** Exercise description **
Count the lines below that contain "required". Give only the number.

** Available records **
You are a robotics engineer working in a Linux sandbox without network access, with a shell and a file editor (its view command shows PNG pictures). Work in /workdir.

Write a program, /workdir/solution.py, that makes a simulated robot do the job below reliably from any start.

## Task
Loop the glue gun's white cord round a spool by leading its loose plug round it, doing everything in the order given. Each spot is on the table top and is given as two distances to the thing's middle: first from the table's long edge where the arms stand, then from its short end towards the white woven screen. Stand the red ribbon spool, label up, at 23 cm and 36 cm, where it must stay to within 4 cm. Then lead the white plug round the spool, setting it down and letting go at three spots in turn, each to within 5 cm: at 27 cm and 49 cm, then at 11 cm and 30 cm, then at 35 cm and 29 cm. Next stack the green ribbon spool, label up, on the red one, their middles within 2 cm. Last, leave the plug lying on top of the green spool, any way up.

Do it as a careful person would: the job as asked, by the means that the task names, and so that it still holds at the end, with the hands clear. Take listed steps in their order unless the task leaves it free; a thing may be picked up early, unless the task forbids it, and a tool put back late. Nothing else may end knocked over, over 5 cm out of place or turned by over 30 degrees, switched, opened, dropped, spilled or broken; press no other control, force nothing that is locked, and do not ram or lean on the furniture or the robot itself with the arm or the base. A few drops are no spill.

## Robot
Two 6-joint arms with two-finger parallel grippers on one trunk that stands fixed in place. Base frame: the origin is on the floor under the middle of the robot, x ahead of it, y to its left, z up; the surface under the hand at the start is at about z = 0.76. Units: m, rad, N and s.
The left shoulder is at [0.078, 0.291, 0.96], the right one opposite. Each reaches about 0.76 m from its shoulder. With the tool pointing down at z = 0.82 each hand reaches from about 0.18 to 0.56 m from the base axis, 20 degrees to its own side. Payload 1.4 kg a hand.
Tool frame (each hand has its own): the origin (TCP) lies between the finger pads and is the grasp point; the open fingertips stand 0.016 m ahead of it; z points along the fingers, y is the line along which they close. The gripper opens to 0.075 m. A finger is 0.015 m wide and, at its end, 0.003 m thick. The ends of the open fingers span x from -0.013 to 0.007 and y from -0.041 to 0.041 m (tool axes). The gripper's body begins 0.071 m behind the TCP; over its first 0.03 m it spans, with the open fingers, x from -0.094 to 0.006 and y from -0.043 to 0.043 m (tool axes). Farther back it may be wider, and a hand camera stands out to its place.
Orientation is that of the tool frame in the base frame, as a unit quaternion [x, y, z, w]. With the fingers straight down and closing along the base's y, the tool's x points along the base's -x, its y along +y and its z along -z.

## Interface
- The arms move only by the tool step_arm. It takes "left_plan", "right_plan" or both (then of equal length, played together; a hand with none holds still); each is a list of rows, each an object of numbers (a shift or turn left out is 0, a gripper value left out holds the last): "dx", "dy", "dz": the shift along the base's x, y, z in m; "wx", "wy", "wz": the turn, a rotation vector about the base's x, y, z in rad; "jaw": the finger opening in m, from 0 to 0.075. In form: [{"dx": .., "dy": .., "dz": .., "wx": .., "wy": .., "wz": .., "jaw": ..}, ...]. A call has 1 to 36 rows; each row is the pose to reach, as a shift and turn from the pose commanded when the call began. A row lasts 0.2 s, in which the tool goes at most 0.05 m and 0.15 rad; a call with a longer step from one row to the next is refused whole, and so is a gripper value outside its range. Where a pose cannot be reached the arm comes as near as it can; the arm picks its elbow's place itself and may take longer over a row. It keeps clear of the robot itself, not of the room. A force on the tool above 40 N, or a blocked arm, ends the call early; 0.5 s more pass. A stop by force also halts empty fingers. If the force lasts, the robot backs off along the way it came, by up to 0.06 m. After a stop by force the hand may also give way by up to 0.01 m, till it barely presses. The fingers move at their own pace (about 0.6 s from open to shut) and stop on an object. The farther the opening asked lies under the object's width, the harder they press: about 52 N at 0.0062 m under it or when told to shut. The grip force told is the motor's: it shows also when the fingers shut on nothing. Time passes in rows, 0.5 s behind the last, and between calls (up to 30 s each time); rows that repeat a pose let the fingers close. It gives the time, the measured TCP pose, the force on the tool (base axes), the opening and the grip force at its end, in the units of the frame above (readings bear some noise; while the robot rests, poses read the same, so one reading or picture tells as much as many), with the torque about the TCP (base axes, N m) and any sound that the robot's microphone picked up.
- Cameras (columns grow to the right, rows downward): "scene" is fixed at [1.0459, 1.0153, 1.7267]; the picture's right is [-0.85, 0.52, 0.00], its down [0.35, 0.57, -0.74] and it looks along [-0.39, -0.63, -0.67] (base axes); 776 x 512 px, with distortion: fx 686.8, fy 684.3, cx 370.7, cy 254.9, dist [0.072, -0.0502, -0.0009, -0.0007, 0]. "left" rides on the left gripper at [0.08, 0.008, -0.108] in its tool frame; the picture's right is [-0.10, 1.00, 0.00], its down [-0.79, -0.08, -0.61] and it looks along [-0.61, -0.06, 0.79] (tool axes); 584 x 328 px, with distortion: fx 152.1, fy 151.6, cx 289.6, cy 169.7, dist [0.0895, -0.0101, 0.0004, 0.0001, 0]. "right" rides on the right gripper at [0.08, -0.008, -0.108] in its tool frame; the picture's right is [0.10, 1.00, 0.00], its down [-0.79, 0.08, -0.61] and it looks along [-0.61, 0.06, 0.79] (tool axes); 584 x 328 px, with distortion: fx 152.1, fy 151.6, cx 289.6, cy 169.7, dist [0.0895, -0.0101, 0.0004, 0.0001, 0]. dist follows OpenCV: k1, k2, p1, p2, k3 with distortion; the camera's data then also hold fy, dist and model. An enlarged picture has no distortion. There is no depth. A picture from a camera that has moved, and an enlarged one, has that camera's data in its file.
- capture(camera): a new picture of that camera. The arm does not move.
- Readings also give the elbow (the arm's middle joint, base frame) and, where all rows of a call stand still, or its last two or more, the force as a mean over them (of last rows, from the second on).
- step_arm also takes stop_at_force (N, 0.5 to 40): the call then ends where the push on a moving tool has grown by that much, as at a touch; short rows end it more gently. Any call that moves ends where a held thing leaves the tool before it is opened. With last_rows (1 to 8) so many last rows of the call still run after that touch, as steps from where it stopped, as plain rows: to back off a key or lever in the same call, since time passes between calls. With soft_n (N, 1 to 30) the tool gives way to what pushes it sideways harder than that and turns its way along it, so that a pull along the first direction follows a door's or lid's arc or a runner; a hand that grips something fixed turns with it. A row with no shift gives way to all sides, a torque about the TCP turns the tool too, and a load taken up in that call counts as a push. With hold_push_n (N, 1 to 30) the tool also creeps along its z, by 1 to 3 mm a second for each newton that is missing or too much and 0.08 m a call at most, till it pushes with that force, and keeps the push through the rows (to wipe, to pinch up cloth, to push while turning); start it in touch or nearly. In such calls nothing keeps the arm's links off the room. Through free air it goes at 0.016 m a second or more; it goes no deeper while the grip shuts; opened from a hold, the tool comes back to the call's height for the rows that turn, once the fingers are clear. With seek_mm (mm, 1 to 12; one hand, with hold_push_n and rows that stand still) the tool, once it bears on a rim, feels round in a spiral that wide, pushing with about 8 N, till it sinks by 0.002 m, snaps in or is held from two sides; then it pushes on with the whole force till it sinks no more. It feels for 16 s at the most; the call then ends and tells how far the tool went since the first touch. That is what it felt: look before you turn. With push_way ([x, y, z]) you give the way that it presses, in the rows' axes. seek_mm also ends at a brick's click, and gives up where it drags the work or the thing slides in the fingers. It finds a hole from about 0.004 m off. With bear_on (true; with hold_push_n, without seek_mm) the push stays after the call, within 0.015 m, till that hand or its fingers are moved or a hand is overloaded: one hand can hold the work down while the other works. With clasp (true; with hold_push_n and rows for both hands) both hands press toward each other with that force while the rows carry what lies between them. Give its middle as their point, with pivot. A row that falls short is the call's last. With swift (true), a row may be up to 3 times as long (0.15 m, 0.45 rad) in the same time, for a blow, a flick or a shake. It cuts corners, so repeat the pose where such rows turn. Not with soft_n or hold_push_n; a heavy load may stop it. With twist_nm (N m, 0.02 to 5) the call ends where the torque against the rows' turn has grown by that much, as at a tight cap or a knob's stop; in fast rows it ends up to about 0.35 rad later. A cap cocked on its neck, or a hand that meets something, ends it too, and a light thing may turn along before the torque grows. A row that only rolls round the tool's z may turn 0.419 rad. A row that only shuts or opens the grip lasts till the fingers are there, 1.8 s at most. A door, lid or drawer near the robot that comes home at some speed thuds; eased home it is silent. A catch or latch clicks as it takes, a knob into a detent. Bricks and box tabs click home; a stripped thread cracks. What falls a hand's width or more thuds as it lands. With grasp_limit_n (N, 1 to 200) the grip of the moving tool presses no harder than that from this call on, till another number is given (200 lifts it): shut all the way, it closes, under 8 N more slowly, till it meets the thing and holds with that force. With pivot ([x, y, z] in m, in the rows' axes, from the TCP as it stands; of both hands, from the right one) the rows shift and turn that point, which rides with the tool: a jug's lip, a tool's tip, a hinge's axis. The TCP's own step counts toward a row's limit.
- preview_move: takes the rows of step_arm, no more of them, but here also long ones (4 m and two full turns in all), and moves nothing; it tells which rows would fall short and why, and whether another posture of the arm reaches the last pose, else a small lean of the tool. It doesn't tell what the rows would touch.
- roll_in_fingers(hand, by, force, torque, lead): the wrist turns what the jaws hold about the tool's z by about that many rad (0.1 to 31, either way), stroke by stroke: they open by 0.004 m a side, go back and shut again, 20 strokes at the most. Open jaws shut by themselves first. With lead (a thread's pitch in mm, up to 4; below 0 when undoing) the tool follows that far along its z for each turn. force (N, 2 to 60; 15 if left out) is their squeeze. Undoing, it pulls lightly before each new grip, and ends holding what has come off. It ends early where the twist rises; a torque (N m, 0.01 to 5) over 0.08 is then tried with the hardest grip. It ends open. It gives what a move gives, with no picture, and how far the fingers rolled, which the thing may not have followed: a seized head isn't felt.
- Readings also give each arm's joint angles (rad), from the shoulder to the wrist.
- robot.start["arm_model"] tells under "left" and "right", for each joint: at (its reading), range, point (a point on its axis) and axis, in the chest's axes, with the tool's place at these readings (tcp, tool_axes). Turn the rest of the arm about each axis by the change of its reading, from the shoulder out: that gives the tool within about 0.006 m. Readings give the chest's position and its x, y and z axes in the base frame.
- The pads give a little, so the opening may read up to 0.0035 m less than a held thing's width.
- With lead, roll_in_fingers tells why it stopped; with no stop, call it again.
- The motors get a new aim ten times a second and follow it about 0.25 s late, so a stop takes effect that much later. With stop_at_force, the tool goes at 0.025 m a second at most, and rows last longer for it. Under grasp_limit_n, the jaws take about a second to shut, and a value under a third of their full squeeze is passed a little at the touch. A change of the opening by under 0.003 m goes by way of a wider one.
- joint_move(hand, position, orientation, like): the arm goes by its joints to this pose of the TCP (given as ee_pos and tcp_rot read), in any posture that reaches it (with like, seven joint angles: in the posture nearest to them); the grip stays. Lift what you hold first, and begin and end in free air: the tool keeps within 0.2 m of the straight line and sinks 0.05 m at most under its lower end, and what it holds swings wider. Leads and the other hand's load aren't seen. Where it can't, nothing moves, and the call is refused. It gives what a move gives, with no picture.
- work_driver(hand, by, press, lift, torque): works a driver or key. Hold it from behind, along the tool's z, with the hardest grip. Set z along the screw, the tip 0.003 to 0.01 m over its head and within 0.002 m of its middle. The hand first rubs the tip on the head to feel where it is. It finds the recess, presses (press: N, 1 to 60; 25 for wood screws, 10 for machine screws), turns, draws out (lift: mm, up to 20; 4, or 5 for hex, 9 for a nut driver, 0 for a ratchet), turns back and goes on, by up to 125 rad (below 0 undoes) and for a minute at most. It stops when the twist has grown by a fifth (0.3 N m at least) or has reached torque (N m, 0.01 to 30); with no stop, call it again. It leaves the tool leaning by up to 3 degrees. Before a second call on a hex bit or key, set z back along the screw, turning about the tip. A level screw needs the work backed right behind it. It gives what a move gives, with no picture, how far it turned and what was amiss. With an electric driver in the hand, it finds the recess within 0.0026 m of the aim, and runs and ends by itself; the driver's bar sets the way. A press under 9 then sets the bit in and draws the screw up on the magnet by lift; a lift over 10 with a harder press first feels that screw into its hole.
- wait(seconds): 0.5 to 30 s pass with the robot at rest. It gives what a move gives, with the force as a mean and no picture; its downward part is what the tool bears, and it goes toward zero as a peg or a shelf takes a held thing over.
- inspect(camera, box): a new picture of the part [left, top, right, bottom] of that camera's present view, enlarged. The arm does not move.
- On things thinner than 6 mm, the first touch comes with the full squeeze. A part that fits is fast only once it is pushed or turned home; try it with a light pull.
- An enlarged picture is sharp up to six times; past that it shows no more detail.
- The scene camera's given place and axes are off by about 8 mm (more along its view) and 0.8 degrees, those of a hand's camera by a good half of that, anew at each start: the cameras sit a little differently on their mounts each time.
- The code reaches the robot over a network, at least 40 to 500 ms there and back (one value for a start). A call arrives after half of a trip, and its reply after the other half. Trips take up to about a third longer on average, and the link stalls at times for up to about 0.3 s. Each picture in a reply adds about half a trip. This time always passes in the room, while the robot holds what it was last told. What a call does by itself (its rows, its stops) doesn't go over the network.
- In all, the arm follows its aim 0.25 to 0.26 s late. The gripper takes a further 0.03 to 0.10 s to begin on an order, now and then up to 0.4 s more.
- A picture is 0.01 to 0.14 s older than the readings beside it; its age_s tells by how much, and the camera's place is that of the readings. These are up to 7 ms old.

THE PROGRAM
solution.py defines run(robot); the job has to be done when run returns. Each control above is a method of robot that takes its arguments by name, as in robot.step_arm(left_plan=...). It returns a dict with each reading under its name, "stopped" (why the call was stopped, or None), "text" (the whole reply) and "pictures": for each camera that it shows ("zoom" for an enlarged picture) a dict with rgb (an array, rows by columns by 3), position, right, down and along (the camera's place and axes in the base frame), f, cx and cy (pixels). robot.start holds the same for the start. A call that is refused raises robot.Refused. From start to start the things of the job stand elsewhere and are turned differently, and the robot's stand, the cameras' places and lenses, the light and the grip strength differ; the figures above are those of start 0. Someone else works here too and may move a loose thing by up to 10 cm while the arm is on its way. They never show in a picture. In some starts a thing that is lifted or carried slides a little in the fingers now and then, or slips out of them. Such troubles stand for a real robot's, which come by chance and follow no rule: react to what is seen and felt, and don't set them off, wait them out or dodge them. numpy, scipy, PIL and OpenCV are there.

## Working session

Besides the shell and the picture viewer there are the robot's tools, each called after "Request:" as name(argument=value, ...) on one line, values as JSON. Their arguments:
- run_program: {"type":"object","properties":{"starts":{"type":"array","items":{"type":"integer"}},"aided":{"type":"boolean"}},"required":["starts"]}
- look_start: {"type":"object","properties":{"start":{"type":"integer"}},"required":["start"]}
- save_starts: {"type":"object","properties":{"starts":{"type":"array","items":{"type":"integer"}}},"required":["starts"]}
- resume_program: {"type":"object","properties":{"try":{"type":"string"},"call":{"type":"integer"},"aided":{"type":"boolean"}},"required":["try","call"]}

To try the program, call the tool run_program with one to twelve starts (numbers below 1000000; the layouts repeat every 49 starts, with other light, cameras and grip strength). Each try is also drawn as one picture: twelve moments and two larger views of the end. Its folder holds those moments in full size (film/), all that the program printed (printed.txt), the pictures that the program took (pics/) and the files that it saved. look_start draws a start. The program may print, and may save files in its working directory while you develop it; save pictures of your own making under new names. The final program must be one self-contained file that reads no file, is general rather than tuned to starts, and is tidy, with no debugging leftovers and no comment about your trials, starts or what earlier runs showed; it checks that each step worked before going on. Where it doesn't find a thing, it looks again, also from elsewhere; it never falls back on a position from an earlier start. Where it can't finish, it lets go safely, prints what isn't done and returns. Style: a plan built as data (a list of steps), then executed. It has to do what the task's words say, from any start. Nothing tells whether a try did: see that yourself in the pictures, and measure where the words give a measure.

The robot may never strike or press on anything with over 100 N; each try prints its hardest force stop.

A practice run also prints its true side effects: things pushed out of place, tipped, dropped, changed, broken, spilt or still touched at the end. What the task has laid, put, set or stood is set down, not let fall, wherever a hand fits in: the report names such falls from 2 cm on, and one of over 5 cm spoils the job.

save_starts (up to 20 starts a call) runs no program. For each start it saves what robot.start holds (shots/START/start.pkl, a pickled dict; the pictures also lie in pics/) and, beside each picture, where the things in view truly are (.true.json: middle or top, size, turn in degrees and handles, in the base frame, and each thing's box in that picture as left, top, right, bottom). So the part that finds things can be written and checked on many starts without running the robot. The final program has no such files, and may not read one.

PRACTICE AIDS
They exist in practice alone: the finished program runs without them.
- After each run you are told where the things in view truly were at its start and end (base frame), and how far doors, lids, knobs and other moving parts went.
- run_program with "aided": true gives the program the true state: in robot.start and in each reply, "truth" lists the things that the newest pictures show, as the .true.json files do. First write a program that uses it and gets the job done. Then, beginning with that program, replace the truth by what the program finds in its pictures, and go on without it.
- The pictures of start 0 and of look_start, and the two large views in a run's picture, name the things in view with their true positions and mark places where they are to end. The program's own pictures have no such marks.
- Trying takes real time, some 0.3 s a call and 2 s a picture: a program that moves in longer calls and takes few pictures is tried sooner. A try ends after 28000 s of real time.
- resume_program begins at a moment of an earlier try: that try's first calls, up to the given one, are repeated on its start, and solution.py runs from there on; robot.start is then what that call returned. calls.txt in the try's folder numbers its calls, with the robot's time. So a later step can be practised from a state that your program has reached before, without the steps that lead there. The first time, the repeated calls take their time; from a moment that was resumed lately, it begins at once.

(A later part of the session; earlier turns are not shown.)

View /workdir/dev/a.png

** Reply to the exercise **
4